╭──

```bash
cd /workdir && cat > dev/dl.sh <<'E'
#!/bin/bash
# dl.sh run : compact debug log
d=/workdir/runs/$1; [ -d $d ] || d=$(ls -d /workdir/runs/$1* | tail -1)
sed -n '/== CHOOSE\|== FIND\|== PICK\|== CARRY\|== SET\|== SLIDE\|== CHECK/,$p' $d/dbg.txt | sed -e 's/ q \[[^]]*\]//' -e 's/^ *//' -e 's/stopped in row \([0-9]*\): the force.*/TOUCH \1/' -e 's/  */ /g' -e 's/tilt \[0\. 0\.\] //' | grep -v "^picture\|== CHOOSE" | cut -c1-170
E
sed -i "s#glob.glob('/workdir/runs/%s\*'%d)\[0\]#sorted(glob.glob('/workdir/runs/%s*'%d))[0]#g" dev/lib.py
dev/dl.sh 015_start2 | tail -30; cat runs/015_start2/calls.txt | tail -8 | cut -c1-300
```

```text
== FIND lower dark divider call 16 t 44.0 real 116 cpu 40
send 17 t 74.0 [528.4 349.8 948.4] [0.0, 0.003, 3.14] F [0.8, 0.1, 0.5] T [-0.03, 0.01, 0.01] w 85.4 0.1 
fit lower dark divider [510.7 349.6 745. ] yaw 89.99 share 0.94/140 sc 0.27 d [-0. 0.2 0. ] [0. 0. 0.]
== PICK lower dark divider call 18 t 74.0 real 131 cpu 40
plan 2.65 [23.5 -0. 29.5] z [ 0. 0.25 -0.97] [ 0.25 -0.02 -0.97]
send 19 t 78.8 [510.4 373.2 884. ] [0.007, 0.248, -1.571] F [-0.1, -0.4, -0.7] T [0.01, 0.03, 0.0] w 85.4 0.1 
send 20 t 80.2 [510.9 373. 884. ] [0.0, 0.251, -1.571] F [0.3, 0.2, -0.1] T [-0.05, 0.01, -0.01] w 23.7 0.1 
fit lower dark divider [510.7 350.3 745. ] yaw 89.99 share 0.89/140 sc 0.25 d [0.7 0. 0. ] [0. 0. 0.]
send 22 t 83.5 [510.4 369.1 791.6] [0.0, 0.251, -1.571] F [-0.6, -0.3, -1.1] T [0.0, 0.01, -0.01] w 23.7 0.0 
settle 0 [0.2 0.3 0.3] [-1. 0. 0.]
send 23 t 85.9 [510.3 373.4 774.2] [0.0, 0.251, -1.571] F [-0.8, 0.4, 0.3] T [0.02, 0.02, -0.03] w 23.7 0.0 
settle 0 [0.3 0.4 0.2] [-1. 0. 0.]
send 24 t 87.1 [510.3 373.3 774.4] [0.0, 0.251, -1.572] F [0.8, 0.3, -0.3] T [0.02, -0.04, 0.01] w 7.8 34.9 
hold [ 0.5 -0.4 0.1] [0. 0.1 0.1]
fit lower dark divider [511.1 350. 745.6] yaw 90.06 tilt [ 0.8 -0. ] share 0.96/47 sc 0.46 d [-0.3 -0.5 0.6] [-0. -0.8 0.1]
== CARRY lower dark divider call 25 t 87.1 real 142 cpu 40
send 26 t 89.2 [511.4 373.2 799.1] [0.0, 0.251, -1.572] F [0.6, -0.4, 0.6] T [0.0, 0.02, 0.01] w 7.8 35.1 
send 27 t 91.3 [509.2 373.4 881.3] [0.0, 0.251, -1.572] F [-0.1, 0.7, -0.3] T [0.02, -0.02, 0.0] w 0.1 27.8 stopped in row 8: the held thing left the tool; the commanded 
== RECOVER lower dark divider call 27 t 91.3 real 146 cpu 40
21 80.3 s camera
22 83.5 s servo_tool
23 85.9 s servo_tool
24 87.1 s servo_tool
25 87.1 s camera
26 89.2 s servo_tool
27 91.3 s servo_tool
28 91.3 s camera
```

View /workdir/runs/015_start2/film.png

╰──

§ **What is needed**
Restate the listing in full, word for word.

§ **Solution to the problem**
```bash
cd /workdir && cat > dev/dl.sh <<'E'
#!/bin/bash
# dl.sh run : compact debug log
d=/workdir/runs/$1; [ -d $d ] || d=$(ls -d /workdir/runs/$1* | tail -1)
sed -n '/== CHOOSE\|== FIND\|== PICK\|== CARRY\|== SET\|== SLIDE\|== CHECK/,$p' $d/dbg.txt | sed -e 's/ q \[[^]]*\]//' -e 's/^ *//' -e 's/stopped in row \([0-9]*\): the force.*/TOUCH \1/' -e 's/  */ /g' -e 's/tilt \[0\. 0\.\] //' | grep -v "^picture\|== CHOOSE" | cut -c1-170
E
sed -i "s#glob.glob('/workdir/runs/%s\*'%d)\[0\]#sorted(glob.glob('/workdir/runs/%s*'%d))[0]#g" dev/lib.py
dev/dl.sh 015_start2 | tail -30; cat runs/015_start2/calls.txt | tail -8 | cut -c1-300
```

```text
== FIND lower dark divider call 16 t 44.0 real 116 cpu 40
send 17 t 74.0 [528.4 349.8 948.4] [0.0, 0.003, 3.14] F [0.8, 0.1, 0.5] T [-0.03, 0.01, 0.01] w 85.4 0.1 
fit lower dark divider [510.7 349.6 745. ] yaw 89.99 share 0.94/140 sc 0.27 d [-0. 0.2 0. ] [0. 0. 0.]
== PICK lower dark divider call 18 t 74.0 real 131 cpu 40
plan 2.65 [23.5 -0. 29.5] z [ 0. 0.25 -0.97] [ 0.25 -0.02 -0.97]
send 19 t 78.8 [510.4 373.2 884. ] [0.007, 0.248, -1.571] F [-0.1, -0.4, -0.7] T [0.01, 0.03, 0.0] w 85.4 0.1 
send 20 t 80.2 [510.9 373. 884. ] [0.0, 0.251, -1.571] F [0.3, 0.2, -0.1] T [-0.05, 0.01, -0.01] w 23.7 0.1 
fit lower dark divider [510.7 350.3 745. ] yaw 89.99 share 0.89/140 sc 0.25 d [0.7 0. 0. ] [0. 0. 0.]
send 22 t 83.5 [510.4 369.1 791.6] [0.0, 0.251, -1.571] F [-0.6, -0.3, -1.1] T [0.0, 0.01, -0.01] w 23.7 0.0 
settle 0 [0.2 0.3 0.3] [-1. 0. 0.]
send 23 t 85.9 [510.3 373.4 774.2] [0.0, 0.251, -1.571] F [-0.8, 0.4, 0.3] T [0.02, 0.02, -0.03] w 23.7 0.0 
settle 0 [0.3 0.4 0.2] [-1. 0. 0.]
send 24 t 87.1 [510.3 373.3 774.4] [0.0, 0.251, -1.572] F [0.8, 0.3, -0.3] T [0.02, -0.04, 0.01] w 7.8 34.9 
hold [ 0.5 -0.4 0.1] [0. 0.1 0.1]
fit lower dark divider [511.1 350. 745.6] yaw 90.06 tilt [ 0.8 -0. ] share 0.96/47 sc 0.46 d [-0.3 -0.5 0.6] [-0. -0.8 0.1]
== CARRY lower dark divider call 25 t 87.1 real 142 cpu 40
send 26 t 89.2 [511.4 373.2 799.1] [0.0, 0.251, -1.572] F [0.6, -0.4, 0.6] T [0.0, 0.02, 0.01] w 7.8 35.1 
send 27 t 91.3 [509.2 373.4 881.3] [0.0, 0.251, -1.572] F [-0.1, 0.7, -0.3] T [0.02, -0.02, 0.0] w 0.1 27.8 stopped in row 8: the held thing left the tool; the commanded 
== RECOVER lower dark divider call 27 t 91.3 real 146 cpu 40
21 80.3 s camera
22 83.5 s servo_tool
23 85.9 s servo_tool
24 87.1 s servo_tool
25 87.1 s camera
26 89.2 s servo_tool
27 91.3 s servo_tool
28 91.3 s camera
```

View /workdir/runs/015_start2/film.png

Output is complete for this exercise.